Miranda, the wife of Bruce, is played by Eric Roberts' real-life wife, Eliza Roberts.

The producers of the television movie compiled several lists of actors to consider for the part of the Doctor. Among early thoughts were Michael Crawford, Tim Curry, Eric Idle, Billy Connolly, Trevor Eve, Michael Palin, Robert Lindsay, and Jonathan Pryce.[citation needed] All were uninterested in the project, or unavailable for the intended filming dates.[citation needed]

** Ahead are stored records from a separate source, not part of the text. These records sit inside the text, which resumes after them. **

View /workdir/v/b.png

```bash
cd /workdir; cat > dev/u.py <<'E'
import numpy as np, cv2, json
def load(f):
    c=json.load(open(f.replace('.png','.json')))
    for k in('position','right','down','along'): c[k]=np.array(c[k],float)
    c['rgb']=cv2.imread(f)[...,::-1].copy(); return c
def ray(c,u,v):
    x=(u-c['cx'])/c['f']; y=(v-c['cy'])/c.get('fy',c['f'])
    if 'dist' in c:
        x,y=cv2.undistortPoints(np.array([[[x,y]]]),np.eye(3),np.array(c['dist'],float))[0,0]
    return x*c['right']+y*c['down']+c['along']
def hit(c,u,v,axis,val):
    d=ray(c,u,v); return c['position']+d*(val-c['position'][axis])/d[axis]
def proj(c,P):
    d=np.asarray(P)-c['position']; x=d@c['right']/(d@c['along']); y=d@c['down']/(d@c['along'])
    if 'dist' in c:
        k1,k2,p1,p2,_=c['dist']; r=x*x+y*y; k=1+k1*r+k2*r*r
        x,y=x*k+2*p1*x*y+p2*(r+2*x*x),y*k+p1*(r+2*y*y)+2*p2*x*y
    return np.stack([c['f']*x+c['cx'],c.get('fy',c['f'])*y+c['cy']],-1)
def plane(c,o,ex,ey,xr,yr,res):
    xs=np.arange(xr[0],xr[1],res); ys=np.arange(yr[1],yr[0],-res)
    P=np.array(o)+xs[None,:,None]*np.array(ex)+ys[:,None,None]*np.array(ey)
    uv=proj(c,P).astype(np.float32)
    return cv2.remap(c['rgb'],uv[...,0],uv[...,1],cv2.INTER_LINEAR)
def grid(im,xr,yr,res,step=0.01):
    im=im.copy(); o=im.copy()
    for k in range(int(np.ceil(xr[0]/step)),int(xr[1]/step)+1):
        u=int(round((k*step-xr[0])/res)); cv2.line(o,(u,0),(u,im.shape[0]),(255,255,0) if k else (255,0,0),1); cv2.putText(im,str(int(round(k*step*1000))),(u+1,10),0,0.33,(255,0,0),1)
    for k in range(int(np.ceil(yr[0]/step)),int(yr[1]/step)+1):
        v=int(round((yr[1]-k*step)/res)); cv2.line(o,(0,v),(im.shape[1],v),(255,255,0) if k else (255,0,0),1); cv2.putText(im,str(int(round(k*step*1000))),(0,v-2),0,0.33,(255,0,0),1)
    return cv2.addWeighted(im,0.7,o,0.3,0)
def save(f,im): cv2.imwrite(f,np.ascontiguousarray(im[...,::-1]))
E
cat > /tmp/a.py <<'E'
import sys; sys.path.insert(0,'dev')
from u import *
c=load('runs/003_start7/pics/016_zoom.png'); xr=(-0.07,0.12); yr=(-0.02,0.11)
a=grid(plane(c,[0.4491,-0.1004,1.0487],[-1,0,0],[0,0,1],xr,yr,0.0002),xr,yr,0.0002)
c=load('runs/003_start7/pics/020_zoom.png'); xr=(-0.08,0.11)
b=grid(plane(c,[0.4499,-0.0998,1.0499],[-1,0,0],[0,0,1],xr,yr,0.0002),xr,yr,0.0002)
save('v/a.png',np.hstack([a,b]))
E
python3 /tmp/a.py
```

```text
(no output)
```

Casting sessions took place in March 1994; actors who actually auditioned for the role include Liam Cunningham, Mark McGann, Robert Lindsay, Tim McInnerny, Nathaniel Parker, Peter Woodward, John Sessions, Anthony Head, and Tony Slattery. Paul McGann was first considered around the time of these auditions, but did not formally audition for the part until later.[1]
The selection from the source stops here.